The original algorithm consisted of the four steps above. Here, however, we repeat the last two steps a few times to obtain better grids. The resulting algorithm is a special case of a more general framework described by Hauge et al. [2].

The purpose of the example is to demonstrate the main coarsening steps for a single layer of the SPE10 model and compare the flow-adapted grid with streamlines traced from the flow field used to adapt the grid.

References:

  1. J. E. Aarnes, V. L. Hauge, Y. Efendiev, Coarsening of three-dimensional Structured and unstructured grids for subsurface flow. Advances in Water Resources, Volume 30, Issue 11, November 2007, pp. 2177--2193.
  2. V. L. Hauge, K.-A. Lie, J. R. Natvig, Grid coarsening based on amalgamation for multi-fidelity transport solvers, September 2010. http://www.sintef.no/Projectweb/GeoScale/Publications/

Contents

Set up and solve flow problem

As our example, we consider a standard five spot with heterogeneity sampled from Model 2 of the 10th SPE Comparative Solution Project, which we assume that the user has downloaded to a specific data directory using the functions supplied as part of the MRST data sets.

try
   require spe10
catch me
   mrstModule add spe10;
end

try
   require gridtools
catch me
   mrstModule add gridtools;
end

try
   require coarsegrid
catch me
   mrstModule add coarsegrid;
end

[G, W, rock] = SPE10_setup(25);
rock.poro    = max(rock.poro, 1e-3);
rock.perm    = rock.perm(:,1);
fluid        = initSingleFluid('mu' , 1*centi*poise     , ...
                               'rho', 1014*kilogram/meter^3);

% Solve for pressure and velocity, using no-flow boundary conditions.
rSol = initState(G, W, 0);
T    = computeTrans(G, rock);
rSol = incompTPFA(rSol, G, T, fluid, 'wells', W);

Compute indicator and set parameters used later in the algorithm

Compute a scalar, cell-wise velocity measure and use the logarithm of the velocity measure as our flow indicator

v = faceFlux2cellVelocity(G, rSol.flux);
v = sqrt(sum(v .^ 2, 2));
iVel = log10(v);
iVel = iVel - min(iVel) + 1;
NL = 10;
NU = 75;

Segment indicator into bins

In the first step, we segment the indicator value into ten bins. An alternative choice could have been to set numBins = round(max(iVel)-min(iVel))

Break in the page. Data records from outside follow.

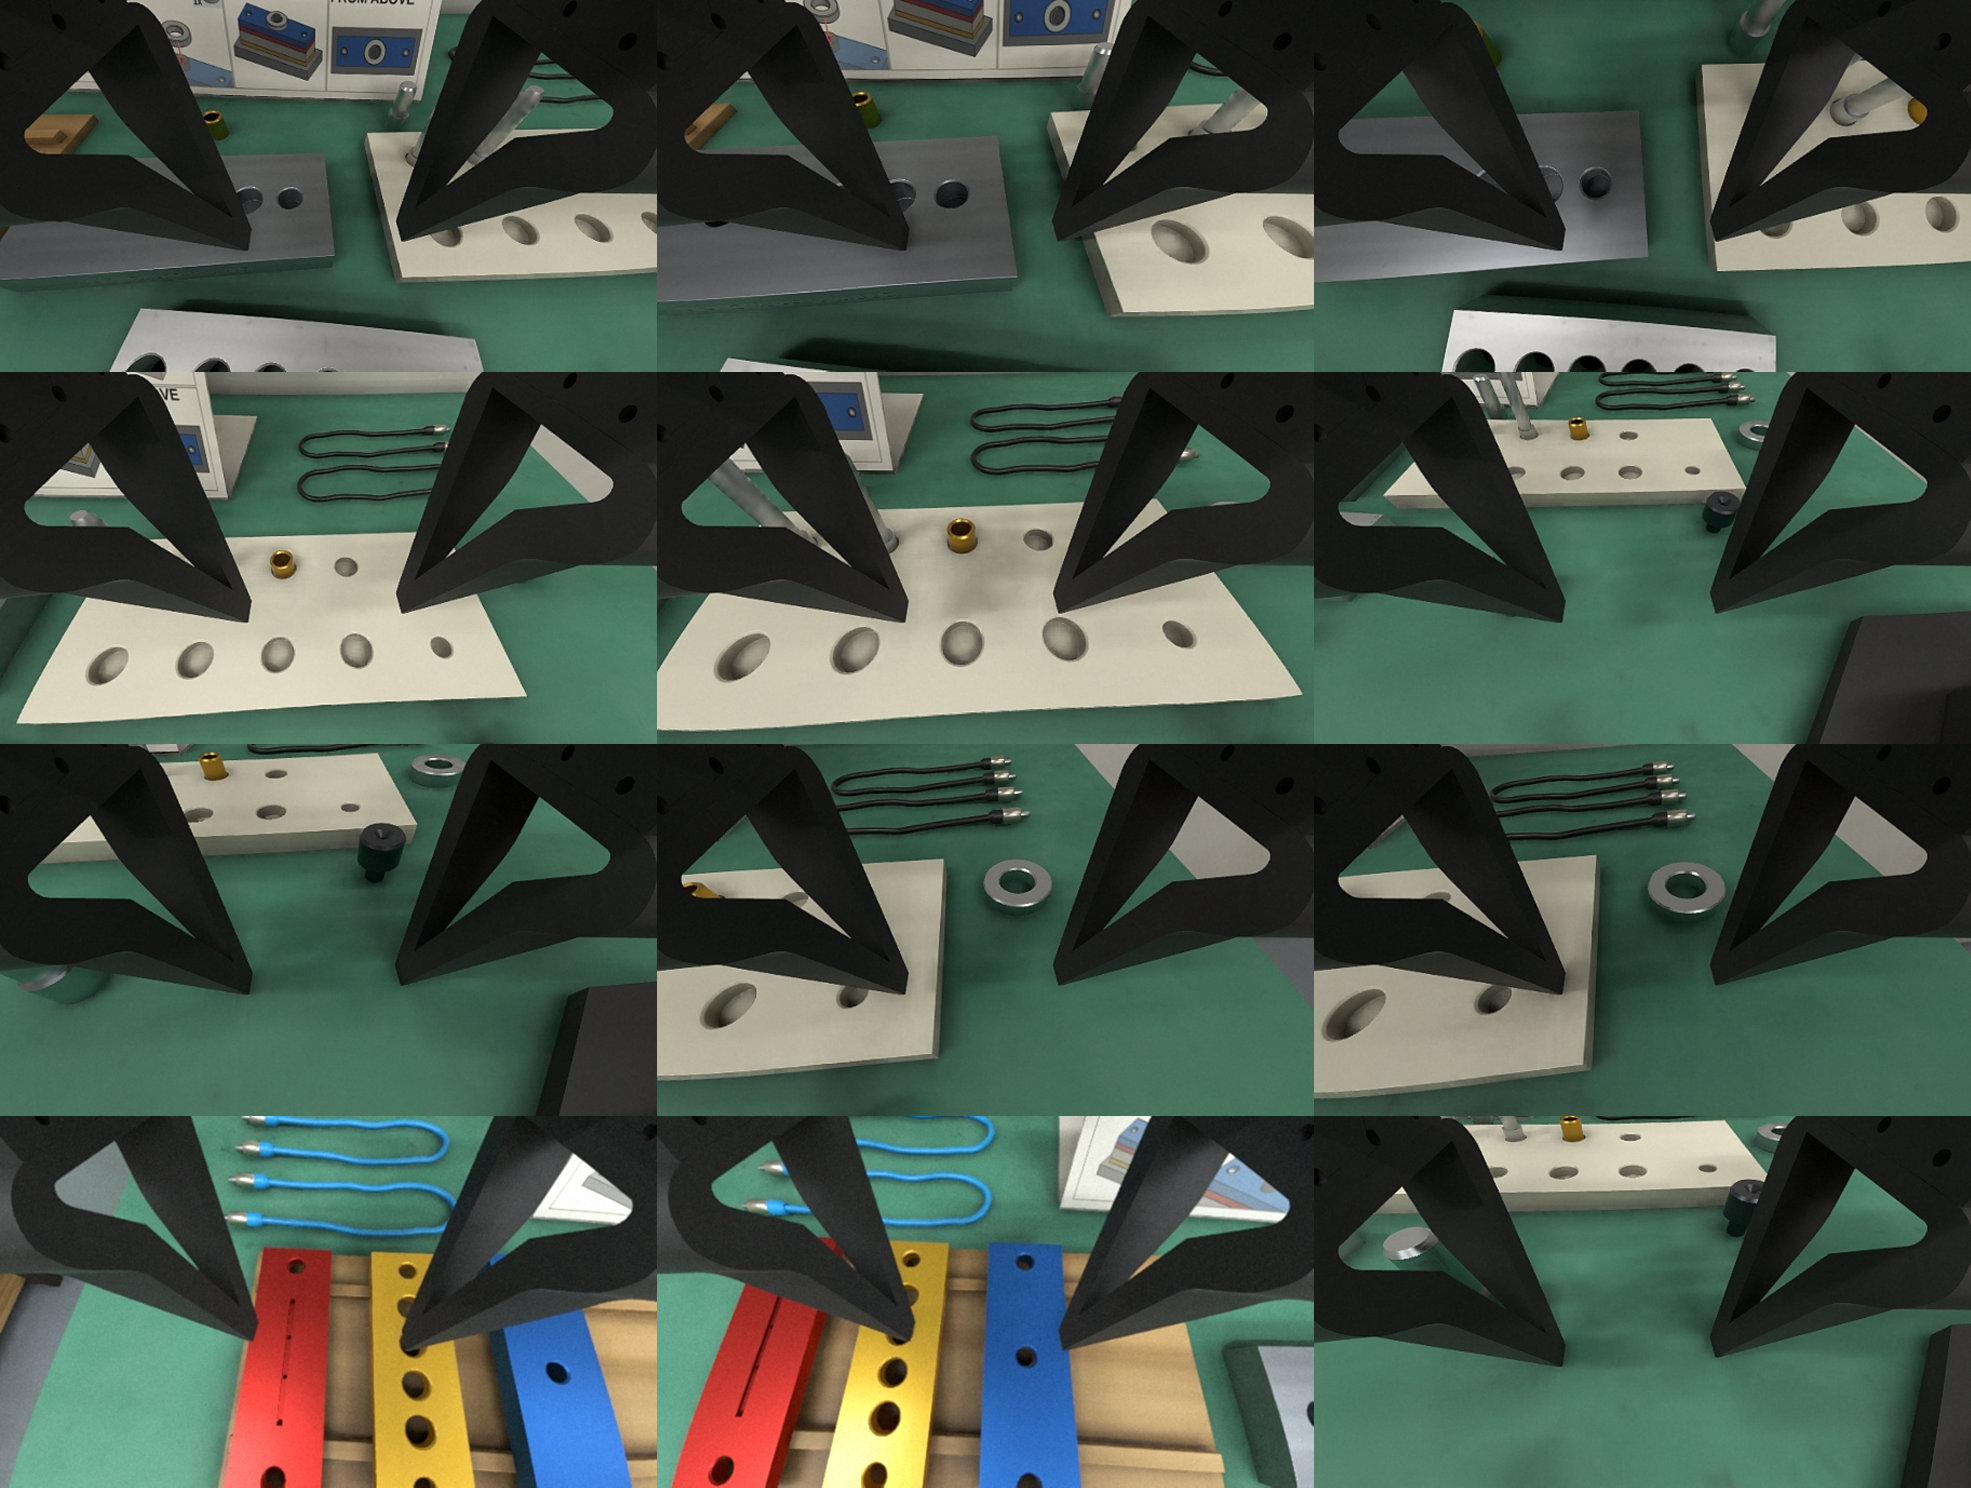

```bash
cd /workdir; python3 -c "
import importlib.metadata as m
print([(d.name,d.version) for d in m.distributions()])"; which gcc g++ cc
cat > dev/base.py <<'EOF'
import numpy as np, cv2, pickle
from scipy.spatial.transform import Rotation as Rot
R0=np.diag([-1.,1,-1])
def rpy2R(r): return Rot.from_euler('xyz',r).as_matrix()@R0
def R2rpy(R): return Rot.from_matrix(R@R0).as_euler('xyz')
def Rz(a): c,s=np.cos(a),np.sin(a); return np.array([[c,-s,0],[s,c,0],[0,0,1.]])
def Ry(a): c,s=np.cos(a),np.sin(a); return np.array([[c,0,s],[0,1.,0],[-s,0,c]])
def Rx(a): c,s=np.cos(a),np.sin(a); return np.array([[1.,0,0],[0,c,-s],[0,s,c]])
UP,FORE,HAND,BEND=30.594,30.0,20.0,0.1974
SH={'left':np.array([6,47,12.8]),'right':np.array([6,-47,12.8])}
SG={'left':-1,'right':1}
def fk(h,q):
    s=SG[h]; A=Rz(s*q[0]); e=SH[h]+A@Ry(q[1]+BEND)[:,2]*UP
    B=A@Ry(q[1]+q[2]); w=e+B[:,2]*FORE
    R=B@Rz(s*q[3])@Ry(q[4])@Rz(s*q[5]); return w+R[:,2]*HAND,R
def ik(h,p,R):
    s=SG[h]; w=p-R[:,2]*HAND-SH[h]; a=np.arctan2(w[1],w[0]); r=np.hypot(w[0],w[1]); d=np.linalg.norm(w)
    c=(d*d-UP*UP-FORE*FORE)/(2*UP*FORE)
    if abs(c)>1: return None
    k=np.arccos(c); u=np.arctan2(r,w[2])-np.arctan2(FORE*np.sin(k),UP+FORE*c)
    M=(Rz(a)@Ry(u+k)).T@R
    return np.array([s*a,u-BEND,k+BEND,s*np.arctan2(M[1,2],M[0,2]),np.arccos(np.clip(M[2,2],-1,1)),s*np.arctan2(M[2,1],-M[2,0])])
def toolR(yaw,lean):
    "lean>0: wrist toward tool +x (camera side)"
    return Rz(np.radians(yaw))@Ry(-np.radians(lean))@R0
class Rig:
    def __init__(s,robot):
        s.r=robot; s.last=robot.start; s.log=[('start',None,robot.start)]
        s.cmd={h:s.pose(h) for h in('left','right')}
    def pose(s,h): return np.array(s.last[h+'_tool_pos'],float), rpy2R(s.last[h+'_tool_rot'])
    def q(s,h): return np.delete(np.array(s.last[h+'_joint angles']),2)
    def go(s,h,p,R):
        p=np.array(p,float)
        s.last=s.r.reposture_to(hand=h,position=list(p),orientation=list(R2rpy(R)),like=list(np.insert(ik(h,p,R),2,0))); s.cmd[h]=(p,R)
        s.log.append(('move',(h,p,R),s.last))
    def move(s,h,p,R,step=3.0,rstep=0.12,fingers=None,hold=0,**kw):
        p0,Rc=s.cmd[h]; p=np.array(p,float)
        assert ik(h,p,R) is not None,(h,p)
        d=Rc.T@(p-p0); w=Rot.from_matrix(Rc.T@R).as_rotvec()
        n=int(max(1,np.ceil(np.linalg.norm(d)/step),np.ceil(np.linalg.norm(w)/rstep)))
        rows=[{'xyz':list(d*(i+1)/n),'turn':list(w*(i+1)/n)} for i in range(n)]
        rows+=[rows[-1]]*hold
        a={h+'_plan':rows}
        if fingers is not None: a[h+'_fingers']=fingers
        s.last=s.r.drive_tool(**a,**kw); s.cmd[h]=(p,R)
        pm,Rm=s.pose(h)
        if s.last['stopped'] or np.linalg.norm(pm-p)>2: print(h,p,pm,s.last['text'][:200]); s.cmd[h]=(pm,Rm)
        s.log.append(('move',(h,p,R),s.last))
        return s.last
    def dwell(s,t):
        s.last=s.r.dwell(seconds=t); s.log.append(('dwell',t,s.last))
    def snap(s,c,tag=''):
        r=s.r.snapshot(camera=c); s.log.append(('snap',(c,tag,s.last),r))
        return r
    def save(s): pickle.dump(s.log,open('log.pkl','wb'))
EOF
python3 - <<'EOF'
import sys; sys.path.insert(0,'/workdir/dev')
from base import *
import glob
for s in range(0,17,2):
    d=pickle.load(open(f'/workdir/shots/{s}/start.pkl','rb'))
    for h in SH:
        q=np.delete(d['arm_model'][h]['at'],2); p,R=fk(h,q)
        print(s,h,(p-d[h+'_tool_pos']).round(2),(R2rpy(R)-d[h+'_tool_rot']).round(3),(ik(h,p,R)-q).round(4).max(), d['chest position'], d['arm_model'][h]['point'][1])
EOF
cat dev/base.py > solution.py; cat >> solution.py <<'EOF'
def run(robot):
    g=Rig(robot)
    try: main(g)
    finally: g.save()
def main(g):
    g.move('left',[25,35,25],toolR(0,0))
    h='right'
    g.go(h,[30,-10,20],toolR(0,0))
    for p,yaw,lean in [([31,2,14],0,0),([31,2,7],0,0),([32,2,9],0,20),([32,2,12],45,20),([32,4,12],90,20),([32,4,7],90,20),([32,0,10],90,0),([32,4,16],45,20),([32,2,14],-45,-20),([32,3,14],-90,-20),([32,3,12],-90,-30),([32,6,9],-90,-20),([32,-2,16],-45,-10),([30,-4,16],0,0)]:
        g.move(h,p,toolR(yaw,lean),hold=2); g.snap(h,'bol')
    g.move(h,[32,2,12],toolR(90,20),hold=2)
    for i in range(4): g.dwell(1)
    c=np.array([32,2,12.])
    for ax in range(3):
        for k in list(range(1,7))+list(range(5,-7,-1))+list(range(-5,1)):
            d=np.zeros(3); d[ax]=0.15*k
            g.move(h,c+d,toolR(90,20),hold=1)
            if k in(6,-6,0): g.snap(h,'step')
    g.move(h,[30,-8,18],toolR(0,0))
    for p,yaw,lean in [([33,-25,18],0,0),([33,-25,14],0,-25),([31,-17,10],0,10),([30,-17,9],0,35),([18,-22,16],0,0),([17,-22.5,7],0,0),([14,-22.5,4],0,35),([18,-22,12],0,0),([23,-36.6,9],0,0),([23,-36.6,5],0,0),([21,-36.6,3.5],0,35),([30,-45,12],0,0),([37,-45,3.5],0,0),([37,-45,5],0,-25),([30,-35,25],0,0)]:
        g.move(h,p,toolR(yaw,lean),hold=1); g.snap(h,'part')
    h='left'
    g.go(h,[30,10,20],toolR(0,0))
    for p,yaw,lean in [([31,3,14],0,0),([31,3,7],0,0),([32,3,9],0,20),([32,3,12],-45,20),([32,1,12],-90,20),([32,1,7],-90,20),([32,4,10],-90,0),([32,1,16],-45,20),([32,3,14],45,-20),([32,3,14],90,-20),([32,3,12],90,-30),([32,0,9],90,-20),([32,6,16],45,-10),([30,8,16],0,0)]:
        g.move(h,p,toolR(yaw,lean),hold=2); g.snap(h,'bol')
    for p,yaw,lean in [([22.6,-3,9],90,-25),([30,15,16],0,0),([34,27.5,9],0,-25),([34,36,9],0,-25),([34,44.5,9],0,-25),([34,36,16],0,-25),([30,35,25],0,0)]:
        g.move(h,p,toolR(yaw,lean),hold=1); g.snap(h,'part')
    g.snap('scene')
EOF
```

p = segmentIndicator(G, iVel, 10);
plotCoarseningStep(p, G, rock.poro, iVel, NL, NU, 1, true);

Merge small blocks

The segmentation will typically create a speckle of small blocks that we do not want in our coarse grid. Each small block is therefore merged with its neighbouring block that has the closest indicator value. Here, we use porosity as indicator when measuring which blocks to merge

p2 = mergeBlocks2(p, G, rock.poro, iVel, NL, NU);
plotCoarseningStep(p2, G, rock.poro, iVel, NL, NU, 2, true);

Refine blocks

Merging blocks may give new blocks through which there is too much flow. We therefore refine blocks in which the flow exceeds an upper bound.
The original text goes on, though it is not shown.